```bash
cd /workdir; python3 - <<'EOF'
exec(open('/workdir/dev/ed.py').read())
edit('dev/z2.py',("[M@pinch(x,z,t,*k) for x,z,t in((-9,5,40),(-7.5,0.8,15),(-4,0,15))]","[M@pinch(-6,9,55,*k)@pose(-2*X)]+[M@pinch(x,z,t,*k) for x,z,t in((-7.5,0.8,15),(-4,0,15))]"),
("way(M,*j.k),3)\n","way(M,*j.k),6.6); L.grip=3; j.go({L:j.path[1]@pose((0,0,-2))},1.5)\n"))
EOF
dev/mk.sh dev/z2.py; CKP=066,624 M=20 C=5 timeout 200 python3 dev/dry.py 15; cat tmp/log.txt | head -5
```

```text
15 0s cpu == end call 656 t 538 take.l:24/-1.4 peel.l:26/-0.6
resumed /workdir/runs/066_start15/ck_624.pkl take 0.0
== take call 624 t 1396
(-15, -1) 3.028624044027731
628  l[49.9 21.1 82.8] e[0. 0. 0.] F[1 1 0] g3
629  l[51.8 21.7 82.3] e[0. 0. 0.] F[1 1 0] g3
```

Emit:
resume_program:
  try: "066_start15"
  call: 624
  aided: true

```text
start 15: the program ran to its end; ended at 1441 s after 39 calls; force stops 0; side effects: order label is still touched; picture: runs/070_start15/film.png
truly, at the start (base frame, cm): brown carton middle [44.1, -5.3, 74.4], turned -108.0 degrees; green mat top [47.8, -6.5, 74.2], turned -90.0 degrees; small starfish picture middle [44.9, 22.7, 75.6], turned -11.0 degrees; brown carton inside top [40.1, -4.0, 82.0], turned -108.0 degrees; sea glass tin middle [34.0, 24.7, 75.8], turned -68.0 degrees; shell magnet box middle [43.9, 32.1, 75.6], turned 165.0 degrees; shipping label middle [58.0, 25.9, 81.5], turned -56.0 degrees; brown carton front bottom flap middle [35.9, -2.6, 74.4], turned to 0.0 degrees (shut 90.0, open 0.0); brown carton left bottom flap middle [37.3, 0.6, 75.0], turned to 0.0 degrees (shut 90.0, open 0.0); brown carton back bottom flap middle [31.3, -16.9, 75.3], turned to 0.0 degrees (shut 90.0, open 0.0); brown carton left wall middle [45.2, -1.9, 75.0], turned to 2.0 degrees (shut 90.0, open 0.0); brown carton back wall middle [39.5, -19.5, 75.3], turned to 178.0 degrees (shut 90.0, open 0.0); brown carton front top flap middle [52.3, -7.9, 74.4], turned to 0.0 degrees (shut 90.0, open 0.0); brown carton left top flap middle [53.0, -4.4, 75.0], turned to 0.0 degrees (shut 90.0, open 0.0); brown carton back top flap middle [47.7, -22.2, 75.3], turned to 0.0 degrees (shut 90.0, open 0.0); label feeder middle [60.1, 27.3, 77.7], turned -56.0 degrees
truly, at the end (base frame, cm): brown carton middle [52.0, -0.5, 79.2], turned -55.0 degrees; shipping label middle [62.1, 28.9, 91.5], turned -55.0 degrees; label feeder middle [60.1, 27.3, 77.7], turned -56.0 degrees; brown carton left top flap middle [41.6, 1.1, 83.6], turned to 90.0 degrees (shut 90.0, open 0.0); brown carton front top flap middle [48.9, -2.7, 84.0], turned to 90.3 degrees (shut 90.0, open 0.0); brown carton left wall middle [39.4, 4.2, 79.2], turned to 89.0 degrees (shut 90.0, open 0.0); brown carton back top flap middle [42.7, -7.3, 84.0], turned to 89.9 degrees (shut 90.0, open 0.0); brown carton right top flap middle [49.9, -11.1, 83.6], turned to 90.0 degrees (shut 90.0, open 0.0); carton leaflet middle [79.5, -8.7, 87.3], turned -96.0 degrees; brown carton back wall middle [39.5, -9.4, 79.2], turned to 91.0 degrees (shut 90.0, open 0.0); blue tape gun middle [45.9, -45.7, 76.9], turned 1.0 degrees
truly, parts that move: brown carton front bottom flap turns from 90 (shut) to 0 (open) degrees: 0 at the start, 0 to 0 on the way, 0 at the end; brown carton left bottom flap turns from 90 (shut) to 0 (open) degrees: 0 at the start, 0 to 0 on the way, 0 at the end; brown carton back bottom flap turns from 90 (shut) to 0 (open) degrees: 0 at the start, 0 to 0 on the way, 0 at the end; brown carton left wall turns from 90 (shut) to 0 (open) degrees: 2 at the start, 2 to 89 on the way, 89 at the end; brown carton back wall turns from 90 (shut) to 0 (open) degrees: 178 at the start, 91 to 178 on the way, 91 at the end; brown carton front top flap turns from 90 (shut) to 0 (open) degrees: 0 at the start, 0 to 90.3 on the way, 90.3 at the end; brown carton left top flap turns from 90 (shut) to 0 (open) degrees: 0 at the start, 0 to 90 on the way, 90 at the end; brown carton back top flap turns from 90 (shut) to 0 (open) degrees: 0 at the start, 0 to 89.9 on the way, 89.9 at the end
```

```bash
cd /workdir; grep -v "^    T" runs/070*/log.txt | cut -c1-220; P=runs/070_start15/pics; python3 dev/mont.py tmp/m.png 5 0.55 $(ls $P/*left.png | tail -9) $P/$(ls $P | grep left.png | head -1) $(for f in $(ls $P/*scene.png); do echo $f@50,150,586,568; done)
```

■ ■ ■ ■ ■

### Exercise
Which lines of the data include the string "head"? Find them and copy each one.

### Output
dev/mk.sh dev/z2.py; CKP=066,624 M=20 C=5 timeout 200 python3 dev/dry.py 15; cat tmp/log.txt | head -5
cd /workdir; grep -v "^    T" runs/070*/log.txt | cut -c1-220; P=runs/070_start15/pics; python3 dev/mont.py tmp/m.png 5 0.55 $(ls $P/*left.png | tail -9) $P/$(ls $P | grep left.png | head -1) $(for f in $(ls $P/*scene.png); do echo $f@50,150,586,568; done)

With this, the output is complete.